I do know one thing for sure. I won’t be calling her. Not tomorrow. Not the next day or the day after that. I’m through pursuing. I don’t know that should she call me whether I’ll answer. Probably not. I’ll probably let her leave a message. I need processing time. Praying time. Meditation time.She needs to “simmer” a bit herself. Think through what she knows has been an issue between us in the past. Plus, I don’t want to act hastily.
I have no idea where this will end. I know my heart will break if the person I’ve confided in all these years, whom I’ve poured out my heart to, kept nothing from, is suddenly out of my life-especially from my own hand. But I also know I care for myself enough to protect my heart. Things will have to change or I’ll have to change my expectations. That will involve a lot of questions about relationships in general.
In every relationship there is “shared responsibility”.

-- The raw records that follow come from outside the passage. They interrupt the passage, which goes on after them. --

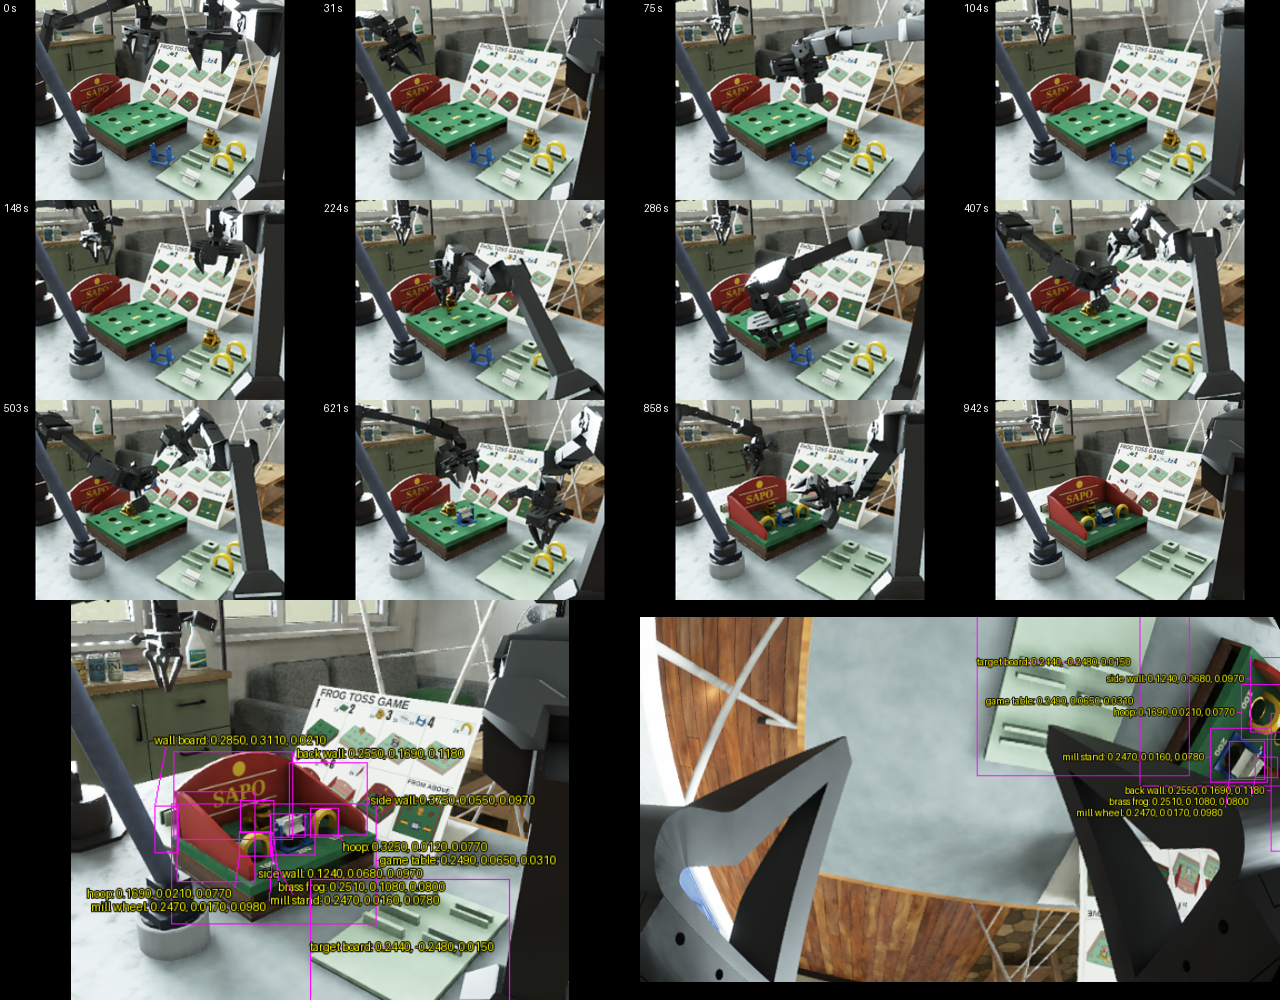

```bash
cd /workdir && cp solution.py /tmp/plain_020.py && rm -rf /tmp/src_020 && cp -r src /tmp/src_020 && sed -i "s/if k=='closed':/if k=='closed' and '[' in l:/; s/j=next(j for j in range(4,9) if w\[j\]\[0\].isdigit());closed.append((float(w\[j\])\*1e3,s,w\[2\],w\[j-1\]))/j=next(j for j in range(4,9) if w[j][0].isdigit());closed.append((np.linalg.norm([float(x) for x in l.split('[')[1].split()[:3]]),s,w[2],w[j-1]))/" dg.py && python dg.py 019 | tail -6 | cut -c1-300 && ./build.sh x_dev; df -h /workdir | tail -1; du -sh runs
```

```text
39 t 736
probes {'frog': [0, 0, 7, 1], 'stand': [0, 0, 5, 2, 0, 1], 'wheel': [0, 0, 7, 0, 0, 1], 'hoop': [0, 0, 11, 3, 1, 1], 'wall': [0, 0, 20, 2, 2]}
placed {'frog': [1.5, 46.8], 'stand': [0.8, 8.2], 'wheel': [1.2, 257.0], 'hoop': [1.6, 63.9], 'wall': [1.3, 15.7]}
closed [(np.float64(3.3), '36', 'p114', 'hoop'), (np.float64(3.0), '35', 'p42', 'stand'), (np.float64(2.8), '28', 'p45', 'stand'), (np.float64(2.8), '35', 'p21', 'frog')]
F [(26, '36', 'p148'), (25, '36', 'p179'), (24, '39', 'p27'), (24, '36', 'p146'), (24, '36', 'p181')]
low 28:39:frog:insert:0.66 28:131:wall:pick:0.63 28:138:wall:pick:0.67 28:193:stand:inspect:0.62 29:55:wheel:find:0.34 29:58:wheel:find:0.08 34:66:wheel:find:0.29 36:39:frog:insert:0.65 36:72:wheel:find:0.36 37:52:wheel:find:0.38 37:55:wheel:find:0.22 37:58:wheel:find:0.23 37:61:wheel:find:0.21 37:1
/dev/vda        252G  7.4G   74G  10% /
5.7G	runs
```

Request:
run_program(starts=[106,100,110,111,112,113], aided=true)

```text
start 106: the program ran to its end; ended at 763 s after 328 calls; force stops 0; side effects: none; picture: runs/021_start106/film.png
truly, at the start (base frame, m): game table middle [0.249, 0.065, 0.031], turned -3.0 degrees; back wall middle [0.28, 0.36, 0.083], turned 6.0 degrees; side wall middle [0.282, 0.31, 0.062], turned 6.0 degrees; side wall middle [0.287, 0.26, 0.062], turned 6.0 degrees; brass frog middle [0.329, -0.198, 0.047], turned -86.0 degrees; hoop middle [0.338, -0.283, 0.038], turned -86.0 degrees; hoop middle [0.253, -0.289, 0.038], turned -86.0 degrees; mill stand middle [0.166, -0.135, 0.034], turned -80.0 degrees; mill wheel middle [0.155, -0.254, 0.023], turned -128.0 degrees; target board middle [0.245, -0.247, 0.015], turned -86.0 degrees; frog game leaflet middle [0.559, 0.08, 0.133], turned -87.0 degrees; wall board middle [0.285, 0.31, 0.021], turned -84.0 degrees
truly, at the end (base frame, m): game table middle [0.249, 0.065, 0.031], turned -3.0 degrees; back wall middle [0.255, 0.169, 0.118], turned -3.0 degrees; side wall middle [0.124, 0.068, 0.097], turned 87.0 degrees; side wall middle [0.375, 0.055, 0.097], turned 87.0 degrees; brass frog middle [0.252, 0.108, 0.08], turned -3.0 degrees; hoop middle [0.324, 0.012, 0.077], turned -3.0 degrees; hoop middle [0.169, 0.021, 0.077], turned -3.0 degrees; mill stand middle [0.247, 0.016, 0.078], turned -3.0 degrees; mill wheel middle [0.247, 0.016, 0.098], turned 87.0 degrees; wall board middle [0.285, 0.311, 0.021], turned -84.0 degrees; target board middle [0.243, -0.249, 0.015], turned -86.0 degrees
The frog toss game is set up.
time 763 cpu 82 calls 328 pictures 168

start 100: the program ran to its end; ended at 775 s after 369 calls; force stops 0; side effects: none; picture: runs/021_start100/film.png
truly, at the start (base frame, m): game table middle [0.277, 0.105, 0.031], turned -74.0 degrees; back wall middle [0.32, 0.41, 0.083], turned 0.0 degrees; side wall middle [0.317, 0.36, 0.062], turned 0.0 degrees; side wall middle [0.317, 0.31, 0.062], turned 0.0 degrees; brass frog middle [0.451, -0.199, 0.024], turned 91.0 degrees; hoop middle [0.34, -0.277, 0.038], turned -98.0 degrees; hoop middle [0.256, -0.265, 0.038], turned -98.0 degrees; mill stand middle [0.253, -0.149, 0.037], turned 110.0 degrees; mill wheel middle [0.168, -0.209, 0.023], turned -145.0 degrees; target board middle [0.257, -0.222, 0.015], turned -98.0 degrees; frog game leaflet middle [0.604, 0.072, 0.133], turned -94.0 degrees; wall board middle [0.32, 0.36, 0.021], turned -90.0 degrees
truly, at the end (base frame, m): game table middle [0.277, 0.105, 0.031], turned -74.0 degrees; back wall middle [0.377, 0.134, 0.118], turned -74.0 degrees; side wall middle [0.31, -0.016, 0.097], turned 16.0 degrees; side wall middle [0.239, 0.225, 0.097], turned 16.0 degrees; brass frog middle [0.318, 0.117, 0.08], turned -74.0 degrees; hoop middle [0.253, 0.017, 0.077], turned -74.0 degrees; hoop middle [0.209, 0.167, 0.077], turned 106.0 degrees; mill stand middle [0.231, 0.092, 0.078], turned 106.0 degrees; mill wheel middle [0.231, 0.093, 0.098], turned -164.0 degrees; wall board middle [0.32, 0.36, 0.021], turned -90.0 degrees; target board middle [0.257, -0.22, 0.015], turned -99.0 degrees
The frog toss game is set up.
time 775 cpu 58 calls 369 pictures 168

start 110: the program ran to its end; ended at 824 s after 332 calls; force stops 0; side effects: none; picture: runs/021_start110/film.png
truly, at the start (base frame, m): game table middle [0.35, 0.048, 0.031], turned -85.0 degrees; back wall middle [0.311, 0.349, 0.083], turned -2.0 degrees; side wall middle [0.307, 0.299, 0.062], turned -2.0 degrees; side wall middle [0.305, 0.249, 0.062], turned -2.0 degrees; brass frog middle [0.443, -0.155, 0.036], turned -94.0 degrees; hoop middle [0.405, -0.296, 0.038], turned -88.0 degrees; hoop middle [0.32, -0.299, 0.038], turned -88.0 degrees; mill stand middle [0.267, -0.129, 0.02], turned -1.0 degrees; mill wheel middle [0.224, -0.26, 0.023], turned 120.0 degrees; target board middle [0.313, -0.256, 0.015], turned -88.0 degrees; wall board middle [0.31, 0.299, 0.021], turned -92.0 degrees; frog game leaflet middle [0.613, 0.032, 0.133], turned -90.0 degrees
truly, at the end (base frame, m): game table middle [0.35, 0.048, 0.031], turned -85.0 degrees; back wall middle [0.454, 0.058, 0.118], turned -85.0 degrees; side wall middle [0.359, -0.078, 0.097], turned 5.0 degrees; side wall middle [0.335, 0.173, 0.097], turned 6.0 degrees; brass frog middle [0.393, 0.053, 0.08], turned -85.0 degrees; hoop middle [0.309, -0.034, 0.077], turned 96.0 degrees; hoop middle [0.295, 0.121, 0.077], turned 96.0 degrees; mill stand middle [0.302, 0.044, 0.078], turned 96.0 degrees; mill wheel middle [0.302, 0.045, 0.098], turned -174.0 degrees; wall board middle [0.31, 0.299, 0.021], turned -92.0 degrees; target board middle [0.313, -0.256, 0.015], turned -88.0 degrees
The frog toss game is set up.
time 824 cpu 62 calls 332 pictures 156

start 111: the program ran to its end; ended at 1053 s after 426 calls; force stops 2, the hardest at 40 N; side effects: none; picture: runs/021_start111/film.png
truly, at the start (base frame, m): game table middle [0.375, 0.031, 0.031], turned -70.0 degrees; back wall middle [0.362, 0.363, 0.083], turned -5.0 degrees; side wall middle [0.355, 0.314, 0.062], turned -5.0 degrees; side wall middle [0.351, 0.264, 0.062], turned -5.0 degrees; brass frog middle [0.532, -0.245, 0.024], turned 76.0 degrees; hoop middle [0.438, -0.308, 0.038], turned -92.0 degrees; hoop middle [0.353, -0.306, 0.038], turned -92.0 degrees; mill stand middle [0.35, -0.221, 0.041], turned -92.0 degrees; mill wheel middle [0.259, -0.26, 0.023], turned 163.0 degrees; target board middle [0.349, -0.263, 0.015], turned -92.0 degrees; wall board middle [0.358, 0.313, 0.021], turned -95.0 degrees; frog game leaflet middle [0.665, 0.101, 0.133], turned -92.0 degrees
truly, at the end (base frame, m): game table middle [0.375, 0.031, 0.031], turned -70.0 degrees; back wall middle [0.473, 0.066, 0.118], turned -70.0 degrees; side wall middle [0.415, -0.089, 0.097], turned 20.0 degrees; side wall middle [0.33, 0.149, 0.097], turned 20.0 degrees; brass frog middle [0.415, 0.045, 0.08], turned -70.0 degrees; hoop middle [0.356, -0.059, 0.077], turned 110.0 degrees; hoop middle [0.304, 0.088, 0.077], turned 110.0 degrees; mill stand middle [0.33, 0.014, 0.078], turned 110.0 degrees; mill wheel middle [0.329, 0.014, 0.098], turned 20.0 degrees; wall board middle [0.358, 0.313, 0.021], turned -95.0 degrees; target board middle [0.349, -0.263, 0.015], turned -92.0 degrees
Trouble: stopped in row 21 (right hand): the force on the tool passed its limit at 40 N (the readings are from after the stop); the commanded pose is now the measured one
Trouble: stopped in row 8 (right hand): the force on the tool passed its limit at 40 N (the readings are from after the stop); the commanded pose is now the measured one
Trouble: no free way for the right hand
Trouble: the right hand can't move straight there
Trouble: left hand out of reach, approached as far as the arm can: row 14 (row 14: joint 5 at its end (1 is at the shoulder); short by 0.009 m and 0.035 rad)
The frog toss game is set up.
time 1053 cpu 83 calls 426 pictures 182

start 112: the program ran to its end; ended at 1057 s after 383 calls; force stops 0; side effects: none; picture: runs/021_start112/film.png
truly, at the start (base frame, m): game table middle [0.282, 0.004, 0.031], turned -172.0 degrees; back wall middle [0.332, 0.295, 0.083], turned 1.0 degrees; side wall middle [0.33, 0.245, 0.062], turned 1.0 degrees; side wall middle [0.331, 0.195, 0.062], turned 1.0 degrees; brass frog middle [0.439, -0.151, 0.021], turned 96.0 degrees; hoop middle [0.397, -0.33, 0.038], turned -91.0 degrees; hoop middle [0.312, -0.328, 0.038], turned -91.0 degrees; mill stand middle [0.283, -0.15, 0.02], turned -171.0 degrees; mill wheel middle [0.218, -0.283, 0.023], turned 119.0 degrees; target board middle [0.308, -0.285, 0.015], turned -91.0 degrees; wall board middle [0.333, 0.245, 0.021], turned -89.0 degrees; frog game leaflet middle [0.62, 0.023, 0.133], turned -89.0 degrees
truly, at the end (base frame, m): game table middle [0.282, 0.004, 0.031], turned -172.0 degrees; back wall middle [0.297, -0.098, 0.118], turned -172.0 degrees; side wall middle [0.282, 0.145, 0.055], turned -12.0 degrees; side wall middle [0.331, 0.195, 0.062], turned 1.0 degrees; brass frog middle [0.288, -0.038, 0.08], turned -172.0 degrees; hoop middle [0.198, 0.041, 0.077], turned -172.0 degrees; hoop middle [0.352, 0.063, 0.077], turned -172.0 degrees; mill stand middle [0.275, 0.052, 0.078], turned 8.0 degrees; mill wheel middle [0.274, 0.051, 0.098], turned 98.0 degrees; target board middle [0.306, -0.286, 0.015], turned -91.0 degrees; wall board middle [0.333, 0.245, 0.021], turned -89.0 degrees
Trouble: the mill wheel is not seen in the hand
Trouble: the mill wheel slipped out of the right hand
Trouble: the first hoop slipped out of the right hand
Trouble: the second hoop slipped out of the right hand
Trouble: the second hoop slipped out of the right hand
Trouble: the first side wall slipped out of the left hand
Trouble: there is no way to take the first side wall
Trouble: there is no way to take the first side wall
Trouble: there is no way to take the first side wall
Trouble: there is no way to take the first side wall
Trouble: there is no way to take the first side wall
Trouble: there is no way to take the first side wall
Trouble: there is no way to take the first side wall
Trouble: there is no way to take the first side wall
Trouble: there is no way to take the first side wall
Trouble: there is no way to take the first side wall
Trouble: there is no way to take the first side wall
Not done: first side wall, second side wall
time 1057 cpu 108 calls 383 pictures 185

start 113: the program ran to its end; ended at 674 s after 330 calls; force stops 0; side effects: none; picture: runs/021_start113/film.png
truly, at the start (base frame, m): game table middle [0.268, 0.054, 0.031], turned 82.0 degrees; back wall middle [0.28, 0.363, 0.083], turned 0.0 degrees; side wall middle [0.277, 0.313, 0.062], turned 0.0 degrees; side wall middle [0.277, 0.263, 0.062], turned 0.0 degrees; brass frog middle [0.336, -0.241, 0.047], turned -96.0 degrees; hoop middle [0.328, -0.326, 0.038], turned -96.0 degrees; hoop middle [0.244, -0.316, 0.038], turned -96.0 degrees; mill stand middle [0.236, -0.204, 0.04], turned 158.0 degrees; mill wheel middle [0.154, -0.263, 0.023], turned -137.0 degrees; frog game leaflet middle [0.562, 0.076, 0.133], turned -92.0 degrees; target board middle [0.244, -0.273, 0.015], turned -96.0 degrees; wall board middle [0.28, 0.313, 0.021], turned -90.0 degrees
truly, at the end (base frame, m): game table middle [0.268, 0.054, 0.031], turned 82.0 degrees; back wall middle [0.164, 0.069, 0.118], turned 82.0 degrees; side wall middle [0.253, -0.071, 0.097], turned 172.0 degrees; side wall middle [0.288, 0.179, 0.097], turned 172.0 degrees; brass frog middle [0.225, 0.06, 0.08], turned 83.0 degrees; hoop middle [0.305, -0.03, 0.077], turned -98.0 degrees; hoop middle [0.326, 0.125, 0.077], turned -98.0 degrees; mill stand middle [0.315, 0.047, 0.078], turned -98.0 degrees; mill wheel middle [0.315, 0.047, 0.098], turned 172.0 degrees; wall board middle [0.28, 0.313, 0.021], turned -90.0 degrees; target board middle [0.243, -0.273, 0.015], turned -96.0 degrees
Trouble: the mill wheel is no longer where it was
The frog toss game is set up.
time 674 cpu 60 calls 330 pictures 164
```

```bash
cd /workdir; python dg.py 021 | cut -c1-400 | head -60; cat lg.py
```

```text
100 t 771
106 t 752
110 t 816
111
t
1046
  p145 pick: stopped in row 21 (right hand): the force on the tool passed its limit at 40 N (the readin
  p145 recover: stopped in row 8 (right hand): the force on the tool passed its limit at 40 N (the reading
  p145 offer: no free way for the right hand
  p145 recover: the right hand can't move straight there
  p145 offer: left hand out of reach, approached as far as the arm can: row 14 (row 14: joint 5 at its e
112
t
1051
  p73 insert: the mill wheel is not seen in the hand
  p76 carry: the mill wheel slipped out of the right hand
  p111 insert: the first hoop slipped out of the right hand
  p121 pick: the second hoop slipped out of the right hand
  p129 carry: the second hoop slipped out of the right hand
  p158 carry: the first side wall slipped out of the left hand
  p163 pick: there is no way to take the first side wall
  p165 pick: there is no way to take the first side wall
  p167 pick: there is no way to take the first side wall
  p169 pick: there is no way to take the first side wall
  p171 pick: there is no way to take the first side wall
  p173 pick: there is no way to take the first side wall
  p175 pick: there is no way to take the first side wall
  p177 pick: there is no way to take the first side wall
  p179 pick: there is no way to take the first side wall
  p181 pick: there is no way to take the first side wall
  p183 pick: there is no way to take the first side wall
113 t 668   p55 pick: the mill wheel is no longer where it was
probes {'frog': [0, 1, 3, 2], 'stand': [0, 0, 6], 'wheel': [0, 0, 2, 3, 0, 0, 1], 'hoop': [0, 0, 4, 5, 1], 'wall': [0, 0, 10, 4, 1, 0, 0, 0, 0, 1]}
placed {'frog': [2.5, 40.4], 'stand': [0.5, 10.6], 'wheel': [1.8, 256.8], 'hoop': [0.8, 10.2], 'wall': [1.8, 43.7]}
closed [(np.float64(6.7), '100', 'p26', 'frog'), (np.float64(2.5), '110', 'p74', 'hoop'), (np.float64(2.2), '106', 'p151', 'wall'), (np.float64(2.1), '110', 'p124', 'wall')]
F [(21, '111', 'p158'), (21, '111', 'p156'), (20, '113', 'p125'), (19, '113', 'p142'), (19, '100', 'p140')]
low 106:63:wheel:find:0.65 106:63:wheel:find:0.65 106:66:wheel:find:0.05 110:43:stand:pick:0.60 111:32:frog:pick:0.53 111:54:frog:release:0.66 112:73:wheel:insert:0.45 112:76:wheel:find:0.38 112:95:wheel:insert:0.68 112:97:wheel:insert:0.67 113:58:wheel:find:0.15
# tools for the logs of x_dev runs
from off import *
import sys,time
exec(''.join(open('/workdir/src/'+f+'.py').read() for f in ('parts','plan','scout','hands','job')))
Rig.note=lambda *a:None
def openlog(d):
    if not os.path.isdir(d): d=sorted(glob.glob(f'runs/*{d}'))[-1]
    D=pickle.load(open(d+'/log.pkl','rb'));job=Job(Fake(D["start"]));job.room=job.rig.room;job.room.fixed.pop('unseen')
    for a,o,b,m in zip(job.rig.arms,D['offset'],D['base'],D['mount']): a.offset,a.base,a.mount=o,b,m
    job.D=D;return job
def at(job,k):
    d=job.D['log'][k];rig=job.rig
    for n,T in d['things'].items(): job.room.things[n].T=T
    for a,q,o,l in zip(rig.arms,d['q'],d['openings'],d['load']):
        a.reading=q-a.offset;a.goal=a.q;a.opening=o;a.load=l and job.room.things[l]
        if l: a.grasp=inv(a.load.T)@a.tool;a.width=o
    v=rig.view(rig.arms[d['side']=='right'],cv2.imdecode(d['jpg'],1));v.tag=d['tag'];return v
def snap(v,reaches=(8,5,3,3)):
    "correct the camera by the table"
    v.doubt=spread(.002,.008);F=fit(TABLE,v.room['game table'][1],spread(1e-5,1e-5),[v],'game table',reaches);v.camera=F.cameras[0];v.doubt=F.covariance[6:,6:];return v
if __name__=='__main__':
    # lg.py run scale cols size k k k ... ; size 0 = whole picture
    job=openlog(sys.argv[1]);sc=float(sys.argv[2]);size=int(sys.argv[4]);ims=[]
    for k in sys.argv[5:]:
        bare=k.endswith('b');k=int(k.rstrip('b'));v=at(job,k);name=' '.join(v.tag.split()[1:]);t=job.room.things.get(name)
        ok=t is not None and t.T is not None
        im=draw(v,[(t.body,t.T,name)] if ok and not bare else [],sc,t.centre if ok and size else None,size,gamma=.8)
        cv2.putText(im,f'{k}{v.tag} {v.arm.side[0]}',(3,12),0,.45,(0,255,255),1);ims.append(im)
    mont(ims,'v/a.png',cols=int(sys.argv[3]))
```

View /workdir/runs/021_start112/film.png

No relationship will make it long-term unless both people work at it. There will come a time when the person bearing the load will fall under the weight. It’s really not her fault. It’s who she is. It’s how she’s always been. It’s how she is with everyone, not just me. I know that. I was ready to let the relationship slide after her husband died, but when it got right down to it, I couldn’t do that to her until some time had passed. What kind of friend would that make me? I would not find it hard at all to end the friendship if we didn’t have such a long history. I’ve let more than one emerging friendship dissolve for this very lack of “shared responsibility”.But as I’ve said, we have a long, rich history.
Women and friendships are complicated. I know there are others struggling right now with these very same issues. When do we know when to pull away and at what cost? Are the benefits of the friendship worth the risk of future pain? Am I expecting too much or am I expecting what any woman should be able to expect from someone who has labeled herself her best friend. Does forgiveness mean opening the door to future hurts?
Hard questions.
Difficult answers.
Question, what’s going on with your friendships? I would love to hear some short snippets of what some of you have experienced.